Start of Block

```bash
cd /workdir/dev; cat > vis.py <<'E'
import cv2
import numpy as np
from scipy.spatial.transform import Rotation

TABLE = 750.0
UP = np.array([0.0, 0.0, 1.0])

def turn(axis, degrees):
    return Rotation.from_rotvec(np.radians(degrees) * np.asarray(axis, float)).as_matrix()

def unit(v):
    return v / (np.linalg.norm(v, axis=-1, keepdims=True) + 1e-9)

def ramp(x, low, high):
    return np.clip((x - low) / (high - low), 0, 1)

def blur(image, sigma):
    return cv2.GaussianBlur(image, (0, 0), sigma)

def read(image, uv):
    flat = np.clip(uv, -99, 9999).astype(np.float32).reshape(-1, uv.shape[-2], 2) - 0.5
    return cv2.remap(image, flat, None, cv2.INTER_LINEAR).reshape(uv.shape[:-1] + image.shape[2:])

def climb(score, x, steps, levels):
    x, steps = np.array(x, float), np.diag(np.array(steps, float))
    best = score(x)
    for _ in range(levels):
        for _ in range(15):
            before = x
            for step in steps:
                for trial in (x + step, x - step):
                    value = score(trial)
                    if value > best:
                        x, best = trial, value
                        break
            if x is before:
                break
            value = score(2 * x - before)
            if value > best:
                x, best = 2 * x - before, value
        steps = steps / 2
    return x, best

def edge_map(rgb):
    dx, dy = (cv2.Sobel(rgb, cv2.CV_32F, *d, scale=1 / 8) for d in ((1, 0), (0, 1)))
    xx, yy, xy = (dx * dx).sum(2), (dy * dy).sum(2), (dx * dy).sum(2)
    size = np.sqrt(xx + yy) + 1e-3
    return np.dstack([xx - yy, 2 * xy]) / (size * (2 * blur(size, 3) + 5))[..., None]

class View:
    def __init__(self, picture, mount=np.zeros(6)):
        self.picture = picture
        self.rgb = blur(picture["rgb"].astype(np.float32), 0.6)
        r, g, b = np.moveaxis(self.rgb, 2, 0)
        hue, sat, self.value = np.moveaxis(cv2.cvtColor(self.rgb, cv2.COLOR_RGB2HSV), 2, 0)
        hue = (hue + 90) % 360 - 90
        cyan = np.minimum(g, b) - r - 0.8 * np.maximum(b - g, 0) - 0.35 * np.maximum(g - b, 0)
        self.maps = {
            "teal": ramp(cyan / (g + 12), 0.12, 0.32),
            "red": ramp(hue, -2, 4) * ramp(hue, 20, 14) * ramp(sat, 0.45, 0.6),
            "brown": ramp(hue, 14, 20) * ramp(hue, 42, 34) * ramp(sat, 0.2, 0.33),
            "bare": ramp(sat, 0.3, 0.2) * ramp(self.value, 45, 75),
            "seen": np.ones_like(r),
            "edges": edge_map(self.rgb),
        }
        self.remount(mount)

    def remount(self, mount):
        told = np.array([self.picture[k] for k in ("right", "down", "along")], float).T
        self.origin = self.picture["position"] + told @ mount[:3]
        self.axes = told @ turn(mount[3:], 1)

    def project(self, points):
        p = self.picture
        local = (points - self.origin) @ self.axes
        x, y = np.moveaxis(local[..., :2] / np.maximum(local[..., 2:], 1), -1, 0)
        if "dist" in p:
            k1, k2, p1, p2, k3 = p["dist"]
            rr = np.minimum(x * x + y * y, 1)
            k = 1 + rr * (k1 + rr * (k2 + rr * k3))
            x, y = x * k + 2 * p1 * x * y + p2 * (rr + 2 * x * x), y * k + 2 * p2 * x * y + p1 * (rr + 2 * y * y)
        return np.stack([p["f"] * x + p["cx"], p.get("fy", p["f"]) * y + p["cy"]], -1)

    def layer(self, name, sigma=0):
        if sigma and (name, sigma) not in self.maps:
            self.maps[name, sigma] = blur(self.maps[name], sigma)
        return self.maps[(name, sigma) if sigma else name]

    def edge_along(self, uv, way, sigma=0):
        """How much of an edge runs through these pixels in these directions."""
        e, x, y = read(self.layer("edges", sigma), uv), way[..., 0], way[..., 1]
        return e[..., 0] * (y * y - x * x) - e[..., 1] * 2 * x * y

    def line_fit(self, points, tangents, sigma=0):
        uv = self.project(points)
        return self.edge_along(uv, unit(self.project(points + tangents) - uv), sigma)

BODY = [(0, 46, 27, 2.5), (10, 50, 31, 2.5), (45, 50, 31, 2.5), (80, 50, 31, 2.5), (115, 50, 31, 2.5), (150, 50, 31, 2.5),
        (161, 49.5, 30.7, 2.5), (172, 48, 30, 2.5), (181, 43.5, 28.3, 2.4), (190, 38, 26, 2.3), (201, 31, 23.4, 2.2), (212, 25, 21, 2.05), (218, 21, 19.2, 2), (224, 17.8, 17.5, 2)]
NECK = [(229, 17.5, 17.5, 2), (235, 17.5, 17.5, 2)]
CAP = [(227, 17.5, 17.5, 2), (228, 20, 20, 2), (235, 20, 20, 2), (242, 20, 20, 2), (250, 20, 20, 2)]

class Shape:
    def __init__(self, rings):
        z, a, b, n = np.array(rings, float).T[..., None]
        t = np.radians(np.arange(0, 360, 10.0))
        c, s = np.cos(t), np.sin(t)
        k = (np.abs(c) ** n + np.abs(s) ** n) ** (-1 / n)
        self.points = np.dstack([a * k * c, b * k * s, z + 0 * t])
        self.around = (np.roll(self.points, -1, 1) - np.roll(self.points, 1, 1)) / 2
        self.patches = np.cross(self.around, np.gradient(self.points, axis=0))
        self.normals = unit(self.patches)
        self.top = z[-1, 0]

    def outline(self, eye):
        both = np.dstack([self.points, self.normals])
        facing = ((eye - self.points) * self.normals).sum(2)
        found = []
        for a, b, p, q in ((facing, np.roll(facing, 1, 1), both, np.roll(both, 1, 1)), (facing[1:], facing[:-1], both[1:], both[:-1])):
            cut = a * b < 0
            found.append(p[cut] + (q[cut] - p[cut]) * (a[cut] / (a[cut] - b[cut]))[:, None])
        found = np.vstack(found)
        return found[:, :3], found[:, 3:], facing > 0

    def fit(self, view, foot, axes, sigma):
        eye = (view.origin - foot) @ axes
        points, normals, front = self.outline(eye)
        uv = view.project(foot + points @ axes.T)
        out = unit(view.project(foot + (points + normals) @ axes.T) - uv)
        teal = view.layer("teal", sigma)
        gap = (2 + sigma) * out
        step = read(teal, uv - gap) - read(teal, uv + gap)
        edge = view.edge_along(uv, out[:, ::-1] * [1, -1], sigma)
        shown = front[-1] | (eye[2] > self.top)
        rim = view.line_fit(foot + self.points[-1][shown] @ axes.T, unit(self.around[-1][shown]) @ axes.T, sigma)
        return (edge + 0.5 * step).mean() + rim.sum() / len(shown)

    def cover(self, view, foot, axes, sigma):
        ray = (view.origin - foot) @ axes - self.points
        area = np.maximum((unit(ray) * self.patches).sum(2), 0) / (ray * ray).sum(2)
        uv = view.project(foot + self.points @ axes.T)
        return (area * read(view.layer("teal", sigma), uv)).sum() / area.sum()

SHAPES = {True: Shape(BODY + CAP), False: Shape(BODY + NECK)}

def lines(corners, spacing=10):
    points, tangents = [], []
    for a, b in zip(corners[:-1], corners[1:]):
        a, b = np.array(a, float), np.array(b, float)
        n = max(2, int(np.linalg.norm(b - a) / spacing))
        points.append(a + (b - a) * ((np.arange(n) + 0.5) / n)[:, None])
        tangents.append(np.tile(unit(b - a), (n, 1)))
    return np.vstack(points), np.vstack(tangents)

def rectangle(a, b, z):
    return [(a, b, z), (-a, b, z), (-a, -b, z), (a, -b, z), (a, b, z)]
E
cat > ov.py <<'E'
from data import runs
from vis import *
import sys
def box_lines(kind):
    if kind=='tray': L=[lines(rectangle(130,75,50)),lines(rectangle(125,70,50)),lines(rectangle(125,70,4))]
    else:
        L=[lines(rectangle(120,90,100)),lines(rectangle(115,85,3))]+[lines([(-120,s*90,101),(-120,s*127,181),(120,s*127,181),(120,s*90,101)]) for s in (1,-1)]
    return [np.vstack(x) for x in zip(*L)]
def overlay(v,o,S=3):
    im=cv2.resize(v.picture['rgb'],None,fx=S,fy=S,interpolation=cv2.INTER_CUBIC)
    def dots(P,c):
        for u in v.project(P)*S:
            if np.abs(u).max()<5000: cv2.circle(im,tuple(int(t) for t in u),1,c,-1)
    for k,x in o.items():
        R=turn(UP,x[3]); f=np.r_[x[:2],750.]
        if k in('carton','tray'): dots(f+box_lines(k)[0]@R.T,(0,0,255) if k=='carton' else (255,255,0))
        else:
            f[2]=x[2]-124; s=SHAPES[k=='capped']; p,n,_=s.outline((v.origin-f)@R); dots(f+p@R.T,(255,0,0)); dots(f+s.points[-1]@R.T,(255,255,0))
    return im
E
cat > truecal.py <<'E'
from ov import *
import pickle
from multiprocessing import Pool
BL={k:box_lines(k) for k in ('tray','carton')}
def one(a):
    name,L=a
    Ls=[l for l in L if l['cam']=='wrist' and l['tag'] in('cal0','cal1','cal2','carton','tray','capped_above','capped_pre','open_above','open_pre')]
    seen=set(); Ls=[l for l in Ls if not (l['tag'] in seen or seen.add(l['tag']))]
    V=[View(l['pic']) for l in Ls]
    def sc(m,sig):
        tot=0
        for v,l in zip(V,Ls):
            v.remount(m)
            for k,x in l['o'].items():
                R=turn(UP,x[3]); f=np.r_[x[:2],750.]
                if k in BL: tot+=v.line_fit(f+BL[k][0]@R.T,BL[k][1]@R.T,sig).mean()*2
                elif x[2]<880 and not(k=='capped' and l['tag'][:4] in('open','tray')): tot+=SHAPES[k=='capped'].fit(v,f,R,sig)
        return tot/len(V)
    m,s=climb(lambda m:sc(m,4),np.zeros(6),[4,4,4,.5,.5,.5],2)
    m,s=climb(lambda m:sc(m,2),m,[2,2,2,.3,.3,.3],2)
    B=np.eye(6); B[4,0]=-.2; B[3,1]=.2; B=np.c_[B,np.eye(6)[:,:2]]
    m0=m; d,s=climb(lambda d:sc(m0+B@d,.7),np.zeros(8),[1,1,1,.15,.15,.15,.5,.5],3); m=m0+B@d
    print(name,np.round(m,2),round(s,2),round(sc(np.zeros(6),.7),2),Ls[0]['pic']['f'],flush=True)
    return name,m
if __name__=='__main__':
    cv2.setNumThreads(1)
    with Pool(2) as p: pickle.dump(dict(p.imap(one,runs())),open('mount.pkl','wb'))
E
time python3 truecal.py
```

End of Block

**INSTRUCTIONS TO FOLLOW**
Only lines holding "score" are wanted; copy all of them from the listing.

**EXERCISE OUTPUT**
def climb(score, x, steps, levels):
    best = score(x)
                    value = score(trial)
            value = score(2 * x - before)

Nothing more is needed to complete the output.